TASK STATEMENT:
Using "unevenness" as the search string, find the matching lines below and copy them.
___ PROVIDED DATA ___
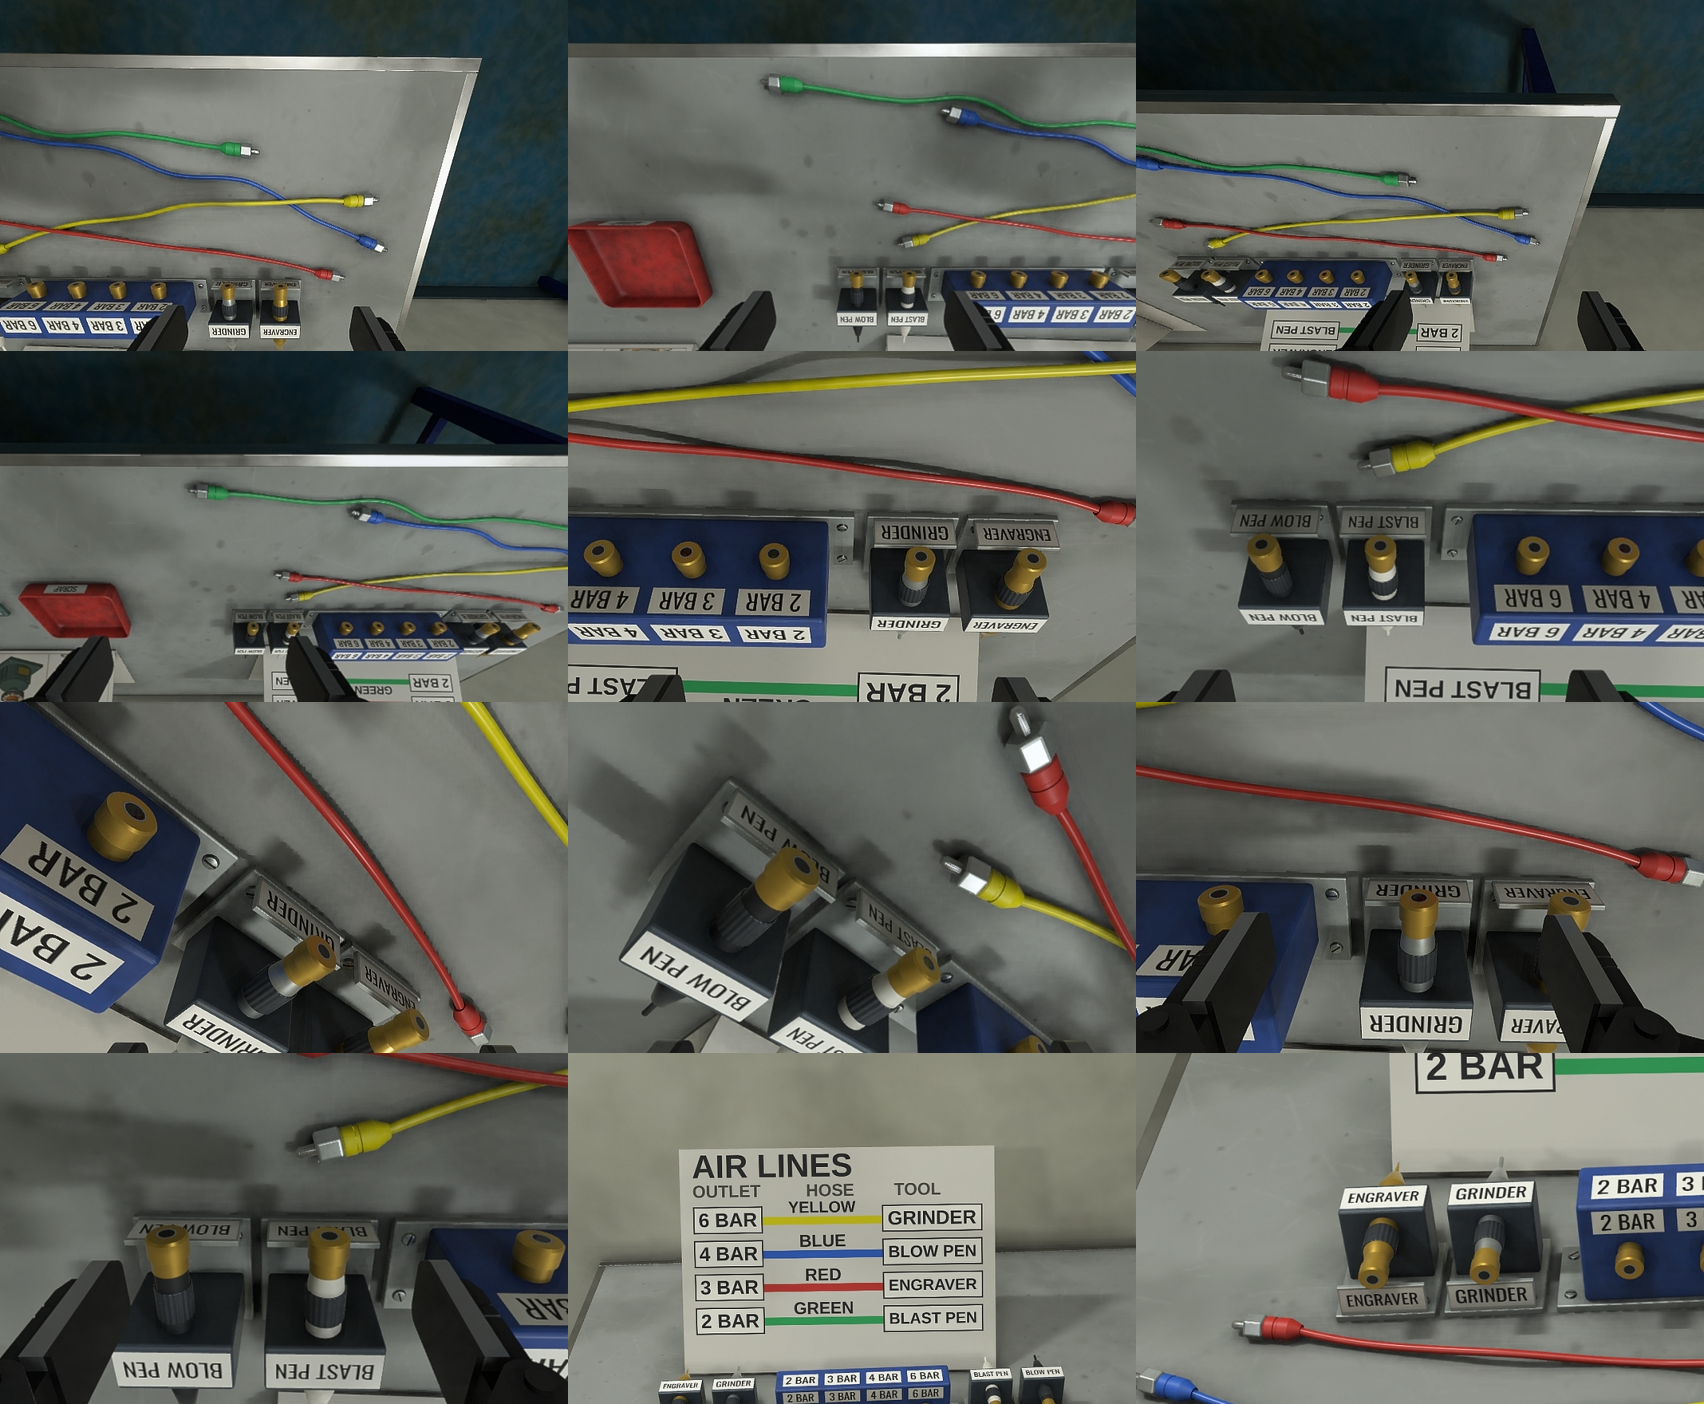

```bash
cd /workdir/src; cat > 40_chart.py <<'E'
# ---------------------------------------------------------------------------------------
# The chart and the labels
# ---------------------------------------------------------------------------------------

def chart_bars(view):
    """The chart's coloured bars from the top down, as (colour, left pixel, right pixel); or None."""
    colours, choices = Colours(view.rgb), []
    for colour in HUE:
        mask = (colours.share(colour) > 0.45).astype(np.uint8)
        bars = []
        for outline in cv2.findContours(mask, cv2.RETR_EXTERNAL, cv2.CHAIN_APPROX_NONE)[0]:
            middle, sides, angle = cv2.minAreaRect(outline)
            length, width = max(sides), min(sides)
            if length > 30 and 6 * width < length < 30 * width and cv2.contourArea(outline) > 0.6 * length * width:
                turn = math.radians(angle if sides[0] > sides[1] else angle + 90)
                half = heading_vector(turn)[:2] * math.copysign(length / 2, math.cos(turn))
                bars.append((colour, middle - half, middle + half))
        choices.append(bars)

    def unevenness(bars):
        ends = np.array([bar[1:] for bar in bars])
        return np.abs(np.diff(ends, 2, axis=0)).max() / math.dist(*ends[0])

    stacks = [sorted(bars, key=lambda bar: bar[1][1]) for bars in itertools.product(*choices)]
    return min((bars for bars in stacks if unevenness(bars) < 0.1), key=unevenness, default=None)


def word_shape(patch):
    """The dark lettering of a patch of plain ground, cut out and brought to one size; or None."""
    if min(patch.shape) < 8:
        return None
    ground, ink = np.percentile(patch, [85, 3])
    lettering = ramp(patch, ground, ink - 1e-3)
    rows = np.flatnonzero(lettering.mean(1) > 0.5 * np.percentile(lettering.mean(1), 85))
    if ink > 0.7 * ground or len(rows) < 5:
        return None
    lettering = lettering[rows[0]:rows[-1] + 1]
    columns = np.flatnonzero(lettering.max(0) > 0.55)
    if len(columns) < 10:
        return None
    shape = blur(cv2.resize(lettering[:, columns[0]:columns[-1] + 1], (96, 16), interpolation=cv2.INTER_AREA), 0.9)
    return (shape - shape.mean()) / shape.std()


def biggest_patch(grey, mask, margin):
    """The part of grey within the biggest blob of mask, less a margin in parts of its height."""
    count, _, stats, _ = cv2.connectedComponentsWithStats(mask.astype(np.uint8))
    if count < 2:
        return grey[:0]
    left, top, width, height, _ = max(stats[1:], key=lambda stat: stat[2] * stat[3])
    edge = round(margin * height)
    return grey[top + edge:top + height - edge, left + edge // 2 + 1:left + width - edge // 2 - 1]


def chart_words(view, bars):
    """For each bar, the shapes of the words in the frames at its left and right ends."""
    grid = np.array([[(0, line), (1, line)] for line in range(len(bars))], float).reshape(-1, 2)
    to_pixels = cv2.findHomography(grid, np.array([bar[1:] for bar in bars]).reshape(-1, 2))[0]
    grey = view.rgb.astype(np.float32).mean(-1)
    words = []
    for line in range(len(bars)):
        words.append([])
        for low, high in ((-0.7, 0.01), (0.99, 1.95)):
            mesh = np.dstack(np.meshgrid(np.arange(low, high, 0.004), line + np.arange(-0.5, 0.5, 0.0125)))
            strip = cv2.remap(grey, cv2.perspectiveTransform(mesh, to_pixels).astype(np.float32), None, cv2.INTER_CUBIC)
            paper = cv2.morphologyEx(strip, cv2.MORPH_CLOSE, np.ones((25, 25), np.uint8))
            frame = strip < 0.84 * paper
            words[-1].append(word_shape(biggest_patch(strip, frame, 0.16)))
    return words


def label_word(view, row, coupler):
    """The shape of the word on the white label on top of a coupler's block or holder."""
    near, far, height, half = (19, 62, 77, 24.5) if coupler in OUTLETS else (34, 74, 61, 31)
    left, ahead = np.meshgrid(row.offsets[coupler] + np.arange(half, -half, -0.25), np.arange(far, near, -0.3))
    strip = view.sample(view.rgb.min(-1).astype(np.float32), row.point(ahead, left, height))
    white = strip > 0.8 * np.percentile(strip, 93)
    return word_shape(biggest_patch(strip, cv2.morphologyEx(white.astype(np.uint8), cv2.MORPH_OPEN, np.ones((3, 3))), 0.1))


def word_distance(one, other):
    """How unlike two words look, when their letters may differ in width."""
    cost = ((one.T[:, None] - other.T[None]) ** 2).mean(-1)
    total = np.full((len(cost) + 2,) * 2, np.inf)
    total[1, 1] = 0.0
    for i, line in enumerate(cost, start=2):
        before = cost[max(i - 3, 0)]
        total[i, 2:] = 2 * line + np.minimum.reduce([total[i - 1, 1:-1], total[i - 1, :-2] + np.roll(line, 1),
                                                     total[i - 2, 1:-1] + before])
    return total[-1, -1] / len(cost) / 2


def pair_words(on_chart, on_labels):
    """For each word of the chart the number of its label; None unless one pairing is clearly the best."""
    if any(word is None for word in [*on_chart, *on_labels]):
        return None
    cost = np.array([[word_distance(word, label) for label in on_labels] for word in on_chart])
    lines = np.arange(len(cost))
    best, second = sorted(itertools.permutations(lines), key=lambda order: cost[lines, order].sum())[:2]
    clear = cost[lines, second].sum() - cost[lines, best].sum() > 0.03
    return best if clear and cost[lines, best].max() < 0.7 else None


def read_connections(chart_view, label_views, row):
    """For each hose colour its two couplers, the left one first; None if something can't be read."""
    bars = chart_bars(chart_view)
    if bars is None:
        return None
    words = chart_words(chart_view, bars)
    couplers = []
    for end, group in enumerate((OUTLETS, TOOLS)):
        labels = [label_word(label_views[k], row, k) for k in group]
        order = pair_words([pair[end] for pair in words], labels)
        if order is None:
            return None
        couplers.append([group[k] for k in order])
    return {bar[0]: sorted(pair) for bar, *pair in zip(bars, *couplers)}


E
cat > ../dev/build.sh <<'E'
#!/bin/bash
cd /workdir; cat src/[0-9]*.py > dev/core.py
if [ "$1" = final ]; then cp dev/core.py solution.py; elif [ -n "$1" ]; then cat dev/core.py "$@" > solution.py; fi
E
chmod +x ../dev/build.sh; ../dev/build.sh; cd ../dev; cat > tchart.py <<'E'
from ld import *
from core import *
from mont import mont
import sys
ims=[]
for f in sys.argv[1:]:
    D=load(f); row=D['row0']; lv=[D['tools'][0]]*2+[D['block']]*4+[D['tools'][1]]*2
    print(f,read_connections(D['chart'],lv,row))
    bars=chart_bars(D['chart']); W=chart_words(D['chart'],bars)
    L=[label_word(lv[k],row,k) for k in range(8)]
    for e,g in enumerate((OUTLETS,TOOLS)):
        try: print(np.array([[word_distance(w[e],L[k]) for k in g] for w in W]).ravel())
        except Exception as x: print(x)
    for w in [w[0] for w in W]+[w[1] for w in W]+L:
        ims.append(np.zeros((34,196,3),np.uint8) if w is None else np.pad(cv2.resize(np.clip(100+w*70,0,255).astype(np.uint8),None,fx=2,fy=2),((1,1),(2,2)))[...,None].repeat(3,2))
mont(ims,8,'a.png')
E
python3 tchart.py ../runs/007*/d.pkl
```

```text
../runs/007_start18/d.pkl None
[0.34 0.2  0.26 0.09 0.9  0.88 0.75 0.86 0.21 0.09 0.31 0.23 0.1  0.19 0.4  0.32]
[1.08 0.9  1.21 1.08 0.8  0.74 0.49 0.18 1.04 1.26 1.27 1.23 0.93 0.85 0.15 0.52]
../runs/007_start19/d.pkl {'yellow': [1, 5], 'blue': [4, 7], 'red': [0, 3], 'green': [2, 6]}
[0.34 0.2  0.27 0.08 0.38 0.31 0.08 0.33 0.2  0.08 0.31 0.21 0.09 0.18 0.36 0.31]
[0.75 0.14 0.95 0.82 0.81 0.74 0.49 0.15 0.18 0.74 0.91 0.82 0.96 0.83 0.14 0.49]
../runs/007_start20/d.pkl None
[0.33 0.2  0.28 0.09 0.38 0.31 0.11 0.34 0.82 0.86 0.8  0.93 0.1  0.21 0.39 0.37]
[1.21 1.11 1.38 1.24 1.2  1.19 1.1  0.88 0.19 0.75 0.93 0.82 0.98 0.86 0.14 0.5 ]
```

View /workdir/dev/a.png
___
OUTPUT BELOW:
    def unevenness(bars):
    return min((bars for bars in stacks if unevenness(bars) < 0.1), key=unevenness, default=None)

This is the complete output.